Key Points

  • Strong earnings continued to support equity markets
  • UK inflation cooled, giving the Bank of England more breathing space
  • Energy prices and geopolitics still matter

May built on the recovery seen in April, with markets proving more resilient than many had expected despite ongoing geopolitical tensions, elevated energy prices and uncertainty over interest rates. Several major equity indices remained close to record highs as investors focused on company results, the outlook for inflation and signs that central banks may not need to tighten policy further in the near term. The performance of the main indices over the month is provided below for reference.

(All figures are based on bid-to-bid prices with income reinvested in Pounds Sterling. Source: FE fundinfo 2026)

Strong Earnings Continue to Support Equity Markets

One of the most striking features of May was the ability of equity markets to stay firm in the face of an unsettled backdrop. Company results continued to come through better than expected, particularly in the United States, where large technology businesses again demonstrated strong profit growth and resilient demand. Investors remained especially focused on the role of artificial intelligence, with spending on data centres, software and digital infrastructure still acting as a major driver of earnings momentum.

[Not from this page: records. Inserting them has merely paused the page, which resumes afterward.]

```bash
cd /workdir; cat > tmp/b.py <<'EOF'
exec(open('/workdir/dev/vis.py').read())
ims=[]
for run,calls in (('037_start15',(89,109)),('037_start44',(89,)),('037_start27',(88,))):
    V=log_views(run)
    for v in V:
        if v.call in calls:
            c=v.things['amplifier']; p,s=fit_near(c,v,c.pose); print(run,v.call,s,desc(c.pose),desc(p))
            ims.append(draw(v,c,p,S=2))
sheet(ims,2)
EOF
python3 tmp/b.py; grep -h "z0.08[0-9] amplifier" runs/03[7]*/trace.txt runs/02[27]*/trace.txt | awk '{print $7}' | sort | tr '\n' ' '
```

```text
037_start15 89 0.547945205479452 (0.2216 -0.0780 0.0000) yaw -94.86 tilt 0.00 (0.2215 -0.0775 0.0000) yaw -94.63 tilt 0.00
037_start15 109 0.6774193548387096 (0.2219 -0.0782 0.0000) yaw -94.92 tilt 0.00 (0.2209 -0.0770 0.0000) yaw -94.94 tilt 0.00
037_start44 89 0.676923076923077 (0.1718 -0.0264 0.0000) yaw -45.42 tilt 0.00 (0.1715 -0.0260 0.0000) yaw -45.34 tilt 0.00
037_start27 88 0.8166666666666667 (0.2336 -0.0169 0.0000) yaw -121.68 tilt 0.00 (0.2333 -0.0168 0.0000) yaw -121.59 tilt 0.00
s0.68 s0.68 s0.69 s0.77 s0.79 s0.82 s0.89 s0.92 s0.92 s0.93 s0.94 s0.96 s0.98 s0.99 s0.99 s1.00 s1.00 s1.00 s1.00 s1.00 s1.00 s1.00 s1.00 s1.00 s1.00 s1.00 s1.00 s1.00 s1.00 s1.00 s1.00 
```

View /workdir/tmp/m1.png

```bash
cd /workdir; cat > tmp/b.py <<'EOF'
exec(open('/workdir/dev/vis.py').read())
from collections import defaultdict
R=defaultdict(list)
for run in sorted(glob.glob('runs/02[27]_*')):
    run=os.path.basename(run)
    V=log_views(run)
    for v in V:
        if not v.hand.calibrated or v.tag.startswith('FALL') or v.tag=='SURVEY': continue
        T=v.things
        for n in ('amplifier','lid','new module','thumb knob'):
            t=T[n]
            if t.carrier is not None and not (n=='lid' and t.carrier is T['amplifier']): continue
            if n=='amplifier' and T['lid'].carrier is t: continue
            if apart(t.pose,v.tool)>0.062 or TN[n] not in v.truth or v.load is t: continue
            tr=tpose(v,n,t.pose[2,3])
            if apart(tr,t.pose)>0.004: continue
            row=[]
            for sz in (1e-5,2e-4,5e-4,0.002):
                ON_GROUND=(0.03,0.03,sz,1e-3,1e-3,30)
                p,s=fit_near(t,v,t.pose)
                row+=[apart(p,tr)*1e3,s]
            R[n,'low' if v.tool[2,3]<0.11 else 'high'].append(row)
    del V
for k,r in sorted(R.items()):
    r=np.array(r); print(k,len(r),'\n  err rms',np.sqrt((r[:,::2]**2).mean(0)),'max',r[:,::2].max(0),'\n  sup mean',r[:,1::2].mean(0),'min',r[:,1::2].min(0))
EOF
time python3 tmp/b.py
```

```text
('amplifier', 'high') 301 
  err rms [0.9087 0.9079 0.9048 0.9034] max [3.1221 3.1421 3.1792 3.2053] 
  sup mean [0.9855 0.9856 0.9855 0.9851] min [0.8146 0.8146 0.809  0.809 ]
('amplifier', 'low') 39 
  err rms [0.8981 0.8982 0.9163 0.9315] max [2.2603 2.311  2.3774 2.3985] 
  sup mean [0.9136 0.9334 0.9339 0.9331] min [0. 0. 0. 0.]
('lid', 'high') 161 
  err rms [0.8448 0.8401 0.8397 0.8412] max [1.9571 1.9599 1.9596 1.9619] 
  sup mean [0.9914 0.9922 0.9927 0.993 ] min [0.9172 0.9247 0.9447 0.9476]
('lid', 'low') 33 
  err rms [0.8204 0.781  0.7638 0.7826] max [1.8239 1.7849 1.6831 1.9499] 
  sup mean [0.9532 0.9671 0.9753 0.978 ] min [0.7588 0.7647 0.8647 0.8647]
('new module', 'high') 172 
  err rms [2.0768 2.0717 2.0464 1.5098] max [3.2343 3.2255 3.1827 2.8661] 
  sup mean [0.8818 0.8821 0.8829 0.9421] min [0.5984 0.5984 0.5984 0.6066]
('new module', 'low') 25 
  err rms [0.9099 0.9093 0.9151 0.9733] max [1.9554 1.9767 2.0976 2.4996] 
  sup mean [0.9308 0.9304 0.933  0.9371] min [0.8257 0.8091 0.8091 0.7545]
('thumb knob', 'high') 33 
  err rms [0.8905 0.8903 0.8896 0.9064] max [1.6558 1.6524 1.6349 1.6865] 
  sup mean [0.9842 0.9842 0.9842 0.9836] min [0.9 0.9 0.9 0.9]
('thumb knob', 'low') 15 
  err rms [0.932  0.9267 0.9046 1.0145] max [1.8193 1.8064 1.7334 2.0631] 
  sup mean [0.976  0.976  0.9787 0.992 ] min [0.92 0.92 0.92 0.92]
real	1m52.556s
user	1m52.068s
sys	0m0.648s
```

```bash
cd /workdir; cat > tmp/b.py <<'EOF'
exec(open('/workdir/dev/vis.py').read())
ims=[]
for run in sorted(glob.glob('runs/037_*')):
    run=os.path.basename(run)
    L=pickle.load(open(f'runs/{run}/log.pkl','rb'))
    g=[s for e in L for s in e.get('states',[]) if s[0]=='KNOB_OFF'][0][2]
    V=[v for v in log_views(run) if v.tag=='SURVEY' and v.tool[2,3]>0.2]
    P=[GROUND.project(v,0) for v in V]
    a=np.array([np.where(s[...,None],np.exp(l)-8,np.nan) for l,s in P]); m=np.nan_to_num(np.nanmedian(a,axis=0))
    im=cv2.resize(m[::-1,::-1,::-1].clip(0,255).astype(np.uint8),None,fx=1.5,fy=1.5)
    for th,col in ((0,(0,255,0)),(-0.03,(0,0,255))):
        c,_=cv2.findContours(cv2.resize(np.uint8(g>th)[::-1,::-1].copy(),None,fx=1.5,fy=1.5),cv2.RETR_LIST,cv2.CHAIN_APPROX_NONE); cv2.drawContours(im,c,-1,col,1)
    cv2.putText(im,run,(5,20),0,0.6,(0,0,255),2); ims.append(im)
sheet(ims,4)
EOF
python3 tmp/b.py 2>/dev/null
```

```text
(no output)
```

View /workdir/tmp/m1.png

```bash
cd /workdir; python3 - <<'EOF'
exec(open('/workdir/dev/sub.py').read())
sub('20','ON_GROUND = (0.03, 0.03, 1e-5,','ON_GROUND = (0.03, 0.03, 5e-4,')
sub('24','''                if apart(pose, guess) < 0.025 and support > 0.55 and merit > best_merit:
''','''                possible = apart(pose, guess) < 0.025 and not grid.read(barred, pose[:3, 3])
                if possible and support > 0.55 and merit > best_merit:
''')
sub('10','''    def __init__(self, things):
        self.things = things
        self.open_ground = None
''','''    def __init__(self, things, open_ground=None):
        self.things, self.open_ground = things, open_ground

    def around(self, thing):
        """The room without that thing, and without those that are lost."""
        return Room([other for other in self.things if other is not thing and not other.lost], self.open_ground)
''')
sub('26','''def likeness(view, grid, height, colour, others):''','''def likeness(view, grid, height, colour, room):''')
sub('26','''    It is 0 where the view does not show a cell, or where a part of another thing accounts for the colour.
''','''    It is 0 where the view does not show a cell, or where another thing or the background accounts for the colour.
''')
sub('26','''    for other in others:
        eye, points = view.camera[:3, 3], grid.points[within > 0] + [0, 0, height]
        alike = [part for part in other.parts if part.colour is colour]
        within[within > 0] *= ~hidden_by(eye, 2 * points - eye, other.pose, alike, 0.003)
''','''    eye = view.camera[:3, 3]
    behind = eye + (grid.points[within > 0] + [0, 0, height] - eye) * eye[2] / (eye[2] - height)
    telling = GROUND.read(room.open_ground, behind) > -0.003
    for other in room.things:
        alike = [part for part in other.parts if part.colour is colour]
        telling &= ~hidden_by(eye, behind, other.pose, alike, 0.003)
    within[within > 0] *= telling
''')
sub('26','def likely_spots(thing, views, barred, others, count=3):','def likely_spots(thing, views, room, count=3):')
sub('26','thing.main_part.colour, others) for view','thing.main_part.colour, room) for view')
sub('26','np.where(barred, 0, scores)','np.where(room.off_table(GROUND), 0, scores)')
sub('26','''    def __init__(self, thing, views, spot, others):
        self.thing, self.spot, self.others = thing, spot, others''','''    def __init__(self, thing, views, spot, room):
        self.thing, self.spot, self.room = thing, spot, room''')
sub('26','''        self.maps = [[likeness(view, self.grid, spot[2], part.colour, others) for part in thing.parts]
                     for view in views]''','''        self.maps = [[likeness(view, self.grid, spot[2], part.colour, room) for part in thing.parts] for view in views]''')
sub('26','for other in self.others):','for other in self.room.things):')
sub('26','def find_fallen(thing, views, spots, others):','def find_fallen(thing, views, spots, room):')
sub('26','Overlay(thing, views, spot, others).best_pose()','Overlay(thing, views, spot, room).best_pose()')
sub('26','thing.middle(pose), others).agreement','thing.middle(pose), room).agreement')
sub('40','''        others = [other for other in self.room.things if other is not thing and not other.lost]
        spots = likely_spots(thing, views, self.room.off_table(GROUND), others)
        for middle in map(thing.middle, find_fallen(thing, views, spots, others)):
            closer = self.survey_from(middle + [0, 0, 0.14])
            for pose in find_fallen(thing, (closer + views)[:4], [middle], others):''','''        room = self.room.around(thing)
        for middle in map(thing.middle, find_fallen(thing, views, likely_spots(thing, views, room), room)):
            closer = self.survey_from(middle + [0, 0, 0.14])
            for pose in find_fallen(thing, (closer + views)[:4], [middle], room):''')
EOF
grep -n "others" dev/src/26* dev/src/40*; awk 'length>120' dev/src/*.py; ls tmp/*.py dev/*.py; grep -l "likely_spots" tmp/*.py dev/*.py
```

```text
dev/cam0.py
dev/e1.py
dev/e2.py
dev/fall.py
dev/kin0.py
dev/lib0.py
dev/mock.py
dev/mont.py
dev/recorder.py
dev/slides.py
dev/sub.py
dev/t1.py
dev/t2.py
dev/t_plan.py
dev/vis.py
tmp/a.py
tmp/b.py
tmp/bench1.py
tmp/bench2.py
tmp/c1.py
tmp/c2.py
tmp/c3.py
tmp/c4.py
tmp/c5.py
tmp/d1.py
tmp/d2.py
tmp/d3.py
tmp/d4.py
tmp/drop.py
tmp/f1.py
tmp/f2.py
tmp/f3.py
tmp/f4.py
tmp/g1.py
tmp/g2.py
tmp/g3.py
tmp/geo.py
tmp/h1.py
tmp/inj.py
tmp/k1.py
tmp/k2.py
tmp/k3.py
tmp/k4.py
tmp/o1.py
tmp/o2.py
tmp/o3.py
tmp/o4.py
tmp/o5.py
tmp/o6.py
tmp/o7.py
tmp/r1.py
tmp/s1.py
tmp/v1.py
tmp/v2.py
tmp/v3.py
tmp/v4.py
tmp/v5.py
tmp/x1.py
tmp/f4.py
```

This helped keep global markets well supported through the month, even though valuations in some areas remain elevated. Importantly, the rally was not driven purely by optimism. It was backed by real earnings growth, improving margins and evidence that many businesses are continuing to adapt well to higher costs and a more challenging economic environment. For clients, this is a useful reminder that markets can often look through near-term noise when company fundamentals remain healthy.

UK Inflation Cools, Giving the Bank of England More Breathing Space

Another important theme in May was a shift in expectations around UK interest rates. Inflation data released during May showed that April’s headline CPI rate eased to 2.8% from 3.3% in March. At the same time, retail sales weakened and there were further signs that parts of the UK economy are losing momentum. Together, this reduced market concerns that the Bank of England would need to raise rates again immediately.

For investors, that matters because interest rate expectations influence both bond markets and company valuations. A less aggressive path from the Bank of England was taken positively by UK shares and helped to ease pressure on bond yields. It does not mean inflation has been defeated, as it is still expected to tick up in the short term, nor that rate cuts are guaranteed, but it does suggest that policymakers may now have more room to pause and assess the economic impact of higher energy costs. That is a more constructive backdrop than markets had feared earlier in the spring.

Energy Prices and Geopolitics Still Matter

Although markets were calmer during much of May, the backdrop was still heavily influenced by developments in the Middle East and the effect on global energy supplies. Oil prices remained elevated by historical standards, with Brent Crude ending the month at $92 per barrel, and while there were occasional signs of easing tensions, investors remained alert to the risk of renewed disruption. Higher energy prices continue to feed into inflation expectations, business costs and consumer confidence, which is why markets remain so sensitive to events in the region.

What May demonstrated, however, is that investors are becoming more selective and more measured in how they respond to geopolitical headlines. Rather than triggering a broad market sell-off each time tensions flared, the impact was more contained, particularly when earnings and economic data remained supportive. That does not remove the risks, but it does reinforce the value of staying diversified and focused on long-term fundamentals rather than reacting to every short-term shock.

As we move into June, the key questions for markets remain broadly the same: whether inflation continues to moderate, whether central banks can avoid tightening policy further, and whether geopolitical tensions begin to ease in a more lasting way. For now, May has shown that markets can still make progress even in an environment where risks remain very real. Against this backdrop, we remain selective, diversified and focused on long-term opportunities rather than reacting to short-term market noise.

Portfolio Positioning

Towards the end of the month, we reduced cash levels across our three OEIC funds slightly, from 5% to 4.5%, reflecting continued earnings strength, ongoing capital investment and improving sentiment towards technology shares, particularly those exposed to AI-related themes. In the Balanced and Adventurous funds, we used this modest increase in market exposure to add to the Polar Global Technology Fund, with the aim of capturing longer-term growth opportunities. In the Cautious Fund, we added to the Schroder Strategic Bond Fund instead, helping to maintain the portfolio’s defensive characteristics, diversification and overall risk management for lower-risk clients.